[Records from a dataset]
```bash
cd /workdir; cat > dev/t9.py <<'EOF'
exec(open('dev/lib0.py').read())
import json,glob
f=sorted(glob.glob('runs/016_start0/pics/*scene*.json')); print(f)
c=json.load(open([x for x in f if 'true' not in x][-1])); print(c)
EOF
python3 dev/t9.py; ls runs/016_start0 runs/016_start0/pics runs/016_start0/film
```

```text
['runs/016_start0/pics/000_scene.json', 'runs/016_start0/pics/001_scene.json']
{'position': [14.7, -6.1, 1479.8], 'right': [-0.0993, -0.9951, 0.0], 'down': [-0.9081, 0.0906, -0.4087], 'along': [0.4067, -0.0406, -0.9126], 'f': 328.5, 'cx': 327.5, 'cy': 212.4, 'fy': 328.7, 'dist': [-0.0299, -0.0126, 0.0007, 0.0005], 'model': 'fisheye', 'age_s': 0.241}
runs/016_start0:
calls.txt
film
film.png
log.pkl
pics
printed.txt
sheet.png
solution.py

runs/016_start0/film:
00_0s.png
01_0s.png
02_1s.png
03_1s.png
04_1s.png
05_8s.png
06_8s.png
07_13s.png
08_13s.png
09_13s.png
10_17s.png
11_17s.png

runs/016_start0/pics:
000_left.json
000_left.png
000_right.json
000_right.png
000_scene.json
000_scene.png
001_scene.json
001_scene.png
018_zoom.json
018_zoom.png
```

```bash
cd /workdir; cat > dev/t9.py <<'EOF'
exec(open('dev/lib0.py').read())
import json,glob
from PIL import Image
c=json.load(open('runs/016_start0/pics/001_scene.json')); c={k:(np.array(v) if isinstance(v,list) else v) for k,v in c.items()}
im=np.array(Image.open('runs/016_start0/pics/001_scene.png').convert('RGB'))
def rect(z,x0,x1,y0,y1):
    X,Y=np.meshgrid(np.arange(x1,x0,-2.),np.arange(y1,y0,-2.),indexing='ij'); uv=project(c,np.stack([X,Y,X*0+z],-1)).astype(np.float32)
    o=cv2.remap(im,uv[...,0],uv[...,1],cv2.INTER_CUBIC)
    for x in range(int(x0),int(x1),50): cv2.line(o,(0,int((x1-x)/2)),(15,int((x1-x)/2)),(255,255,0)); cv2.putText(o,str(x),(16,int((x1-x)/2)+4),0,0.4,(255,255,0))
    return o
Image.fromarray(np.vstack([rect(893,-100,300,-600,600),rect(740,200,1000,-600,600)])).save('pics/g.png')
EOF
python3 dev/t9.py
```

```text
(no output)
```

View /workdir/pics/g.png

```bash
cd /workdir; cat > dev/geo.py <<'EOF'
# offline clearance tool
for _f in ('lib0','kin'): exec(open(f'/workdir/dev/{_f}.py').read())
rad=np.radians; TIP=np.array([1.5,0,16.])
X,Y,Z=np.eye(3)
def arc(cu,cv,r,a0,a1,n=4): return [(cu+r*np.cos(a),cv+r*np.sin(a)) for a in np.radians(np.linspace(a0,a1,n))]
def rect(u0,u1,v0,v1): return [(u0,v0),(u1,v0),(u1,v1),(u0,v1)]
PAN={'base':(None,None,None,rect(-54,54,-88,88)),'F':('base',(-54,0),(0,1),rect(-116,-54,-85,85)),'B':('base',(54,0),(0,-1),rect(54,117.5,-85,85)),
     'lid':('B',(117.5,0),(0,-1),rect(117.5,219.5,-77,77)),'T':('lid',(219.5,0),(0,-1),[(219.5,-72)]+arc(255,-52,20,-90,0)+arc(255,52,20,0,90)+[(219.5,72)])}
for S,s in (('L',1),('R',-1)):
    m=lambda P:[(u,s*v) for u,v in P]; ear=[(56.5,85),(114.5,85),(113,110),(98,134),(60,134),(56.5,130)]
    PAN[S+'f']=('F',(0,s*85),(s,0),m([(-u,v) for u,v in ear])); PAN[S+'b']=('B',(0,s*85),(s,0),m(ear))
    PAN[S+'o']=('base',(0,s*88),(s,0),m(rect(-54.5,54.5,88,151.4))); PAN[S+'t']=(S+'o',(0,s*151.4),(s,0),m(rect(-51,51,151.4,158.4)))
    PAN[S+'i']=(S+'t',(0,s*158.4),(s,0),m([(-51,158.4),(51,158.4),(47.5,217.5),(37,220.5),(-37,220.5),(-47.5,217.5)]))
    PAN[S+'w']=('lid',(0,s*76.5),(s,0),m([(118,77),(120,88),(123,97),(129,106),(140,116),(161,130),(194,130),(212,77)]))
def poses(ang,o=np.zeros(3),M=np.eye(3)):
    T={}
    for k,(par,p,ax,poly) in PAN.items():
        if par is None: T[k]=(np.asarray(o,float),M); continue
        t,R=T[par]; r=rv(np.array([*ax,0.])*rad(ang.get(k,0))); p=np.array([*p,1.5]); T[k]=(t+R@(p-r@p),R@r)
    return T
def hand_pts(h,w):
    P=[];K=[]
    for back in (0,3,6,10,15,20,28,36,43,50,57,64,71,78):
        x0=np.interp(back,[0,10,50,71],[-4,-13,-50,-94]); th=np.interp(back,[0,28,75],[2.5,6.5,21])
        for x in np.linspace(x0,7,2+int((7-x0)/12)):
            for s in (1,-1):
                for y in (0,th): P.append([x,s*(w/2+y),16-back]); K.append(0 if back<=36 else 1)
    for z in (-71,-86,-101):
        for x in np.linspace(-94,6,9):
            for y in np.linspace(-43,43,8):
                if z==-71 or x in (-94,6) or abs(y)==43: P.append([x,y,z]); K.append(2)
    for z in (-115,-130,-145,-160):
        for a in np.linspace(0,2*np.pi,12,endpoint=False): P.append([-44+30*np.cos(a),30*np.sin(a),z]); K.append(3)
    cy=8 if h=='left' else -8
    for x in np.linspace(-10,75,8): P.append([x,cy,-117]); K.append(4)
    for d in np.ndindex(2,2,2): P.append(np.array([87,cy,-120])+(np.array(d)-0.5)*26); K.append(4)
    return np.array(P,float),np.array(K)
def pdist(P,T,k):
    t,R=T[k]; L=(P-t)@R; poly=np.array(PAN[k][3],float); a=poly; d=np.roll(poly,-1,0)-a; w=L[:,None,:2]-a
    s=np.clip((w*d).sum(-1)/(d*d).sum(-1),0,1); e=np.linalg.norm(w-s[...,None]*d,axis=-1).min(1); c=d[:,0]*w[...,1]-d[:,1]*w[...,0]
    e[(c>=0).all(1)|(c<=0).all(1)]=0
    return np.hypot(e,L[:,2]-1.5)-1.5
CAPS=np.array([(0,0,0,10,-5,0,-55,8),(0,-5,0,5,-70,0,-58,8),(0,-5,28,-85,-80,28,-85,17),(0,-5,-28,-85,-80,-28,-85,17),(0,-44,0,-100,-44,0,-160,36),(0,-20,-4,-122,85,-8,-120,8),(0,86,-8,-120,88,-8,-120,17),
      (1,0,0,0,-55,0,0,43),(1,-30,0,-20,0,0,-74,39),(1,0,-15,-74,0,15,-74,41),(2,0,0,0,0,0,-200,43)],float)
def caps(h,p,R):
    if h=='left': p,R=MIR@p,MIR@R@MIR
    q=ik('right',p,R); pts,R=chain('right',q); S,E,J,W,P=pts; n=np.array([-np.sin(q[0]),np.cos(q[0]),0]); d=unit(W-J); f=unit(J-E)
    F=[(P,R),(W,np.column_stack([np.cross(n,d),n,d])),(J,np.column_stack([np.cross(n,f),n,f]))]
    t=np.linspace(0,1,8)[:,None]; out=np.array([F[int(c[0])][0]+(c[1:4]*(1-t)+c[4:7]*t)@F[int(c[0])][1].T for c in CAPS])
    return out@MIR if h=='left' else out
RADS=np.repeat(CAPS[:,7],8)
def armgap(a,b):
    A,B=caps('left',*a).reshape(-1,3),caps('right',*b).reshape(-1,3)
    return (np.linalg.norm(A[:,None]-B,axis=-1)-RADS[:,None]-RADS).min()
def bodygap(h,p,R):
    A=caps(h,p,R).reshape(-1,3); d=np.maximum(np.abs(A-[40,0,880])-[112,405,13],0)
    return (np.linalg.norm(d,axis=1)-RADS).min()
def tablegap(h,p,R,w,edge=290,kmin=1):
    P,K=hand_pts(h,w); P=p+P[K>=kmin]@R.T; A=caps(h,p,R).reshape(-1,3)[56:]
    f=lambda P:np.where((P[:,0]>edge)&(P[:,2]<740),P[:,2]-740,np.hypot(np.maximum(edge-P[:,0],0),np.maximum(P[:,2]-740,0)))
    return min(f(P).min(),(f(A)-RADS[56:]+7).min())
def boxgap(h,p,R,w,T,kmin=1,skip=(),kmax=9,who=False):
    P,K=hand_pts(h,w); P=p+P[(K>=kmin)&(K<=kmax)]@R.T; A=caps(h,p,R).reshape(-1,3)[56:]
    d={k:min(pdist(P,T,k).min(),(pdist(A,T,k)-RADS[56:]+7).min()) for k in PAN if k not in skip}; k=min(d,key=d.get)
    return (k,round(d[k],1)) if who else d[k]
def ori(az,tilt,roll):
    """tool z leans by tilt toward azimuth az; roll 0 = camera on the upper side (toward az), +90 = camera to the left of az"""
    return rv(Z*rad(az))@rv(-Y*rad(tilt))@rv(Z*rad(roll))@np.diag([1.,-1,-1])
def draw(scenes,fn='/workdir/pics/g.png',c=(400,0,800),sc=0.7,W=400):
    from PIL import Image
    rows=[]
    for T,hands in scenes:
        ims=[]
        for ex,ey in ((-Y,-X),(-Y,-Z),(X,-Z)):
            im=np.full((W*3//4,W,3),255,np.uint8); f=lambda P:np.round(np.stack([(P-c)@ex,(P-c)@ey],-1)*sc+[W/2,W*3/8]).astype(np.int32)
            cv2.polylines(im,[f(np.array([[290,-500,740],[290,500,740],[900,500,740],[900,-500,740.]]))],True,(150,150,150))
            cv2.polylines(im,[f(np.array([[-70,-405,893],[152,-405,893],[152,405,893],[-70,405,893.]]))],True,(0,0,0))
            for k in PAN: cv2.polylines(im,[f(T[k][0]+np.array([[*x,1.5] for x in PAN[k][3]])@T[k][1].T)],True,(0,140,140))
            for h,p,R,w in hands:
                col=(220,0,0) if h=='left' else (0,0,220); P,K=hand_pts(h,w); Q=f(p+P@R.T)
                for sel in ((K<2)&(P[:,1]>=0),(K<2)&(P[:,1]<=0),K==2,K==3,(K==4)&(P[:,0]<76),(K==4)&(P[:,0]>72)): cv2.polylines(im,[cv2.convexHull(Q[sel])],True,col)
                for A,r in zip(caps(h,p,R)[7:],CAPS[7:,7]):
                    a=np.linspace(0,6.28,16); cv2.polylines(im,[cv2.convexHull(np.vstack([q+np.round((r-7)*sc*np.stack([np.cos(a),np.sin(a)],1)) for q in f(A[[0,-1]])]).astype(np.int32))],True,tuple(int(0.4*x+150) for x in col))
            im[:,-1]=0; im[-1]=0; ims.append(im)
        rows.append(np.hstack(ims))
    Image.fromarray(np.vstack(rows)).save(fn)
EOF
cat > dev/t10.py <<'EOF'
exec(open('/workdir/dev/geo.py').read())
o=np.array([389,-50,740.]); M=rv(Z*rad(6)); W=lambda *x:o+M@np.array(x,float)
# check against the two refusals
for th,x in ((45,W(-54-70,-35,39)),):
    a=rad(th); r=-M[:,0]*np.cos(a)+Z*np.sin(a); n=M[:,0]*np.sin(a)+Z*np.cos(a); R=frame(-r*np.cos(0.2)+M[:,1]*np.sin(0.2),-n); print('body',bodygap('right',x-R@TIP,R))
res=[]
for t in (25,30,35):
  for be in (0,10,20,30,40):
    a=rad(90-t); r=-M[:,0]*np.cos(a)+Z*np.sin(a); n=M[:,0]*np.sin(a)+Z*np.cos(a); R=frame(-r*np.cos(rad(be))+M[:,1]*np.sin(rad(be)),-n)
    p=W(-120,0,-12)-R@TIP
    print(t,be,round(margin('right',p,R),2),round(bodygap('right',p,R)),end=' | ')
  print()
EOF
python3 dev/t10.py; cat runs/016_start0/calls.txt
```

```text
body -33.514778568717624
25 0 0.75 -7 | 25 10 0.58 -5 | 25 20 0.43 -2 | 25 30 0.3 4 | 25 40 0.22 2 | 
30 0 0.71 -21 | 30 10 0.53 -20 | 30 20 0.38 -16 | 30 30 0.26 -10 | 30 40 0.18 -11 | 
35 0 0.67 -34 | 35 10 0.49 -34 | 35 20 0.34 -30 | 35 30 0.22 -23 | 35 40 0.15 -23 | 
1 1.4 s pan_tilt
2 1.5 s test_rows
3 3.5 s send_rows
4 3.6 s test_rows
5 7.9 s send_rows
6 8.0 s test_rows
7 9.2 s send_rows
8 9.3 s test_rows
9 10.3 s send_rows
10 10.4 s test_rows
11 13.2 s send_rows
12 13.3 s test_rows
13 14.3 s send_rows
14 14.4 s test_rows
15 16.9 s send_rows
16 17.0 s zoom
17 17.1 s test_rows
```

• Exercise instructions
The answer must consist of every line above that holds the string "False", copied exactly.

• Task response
        for a in np.linspace(0,2*np.pi,12,endpoint=False): P.append([-44+30*np.cos(a),30*np.sin(a),z]); K.append(3)
def boxgap(h,p,R,w,T,kmin=1,skip=(),kmax=9,who=False):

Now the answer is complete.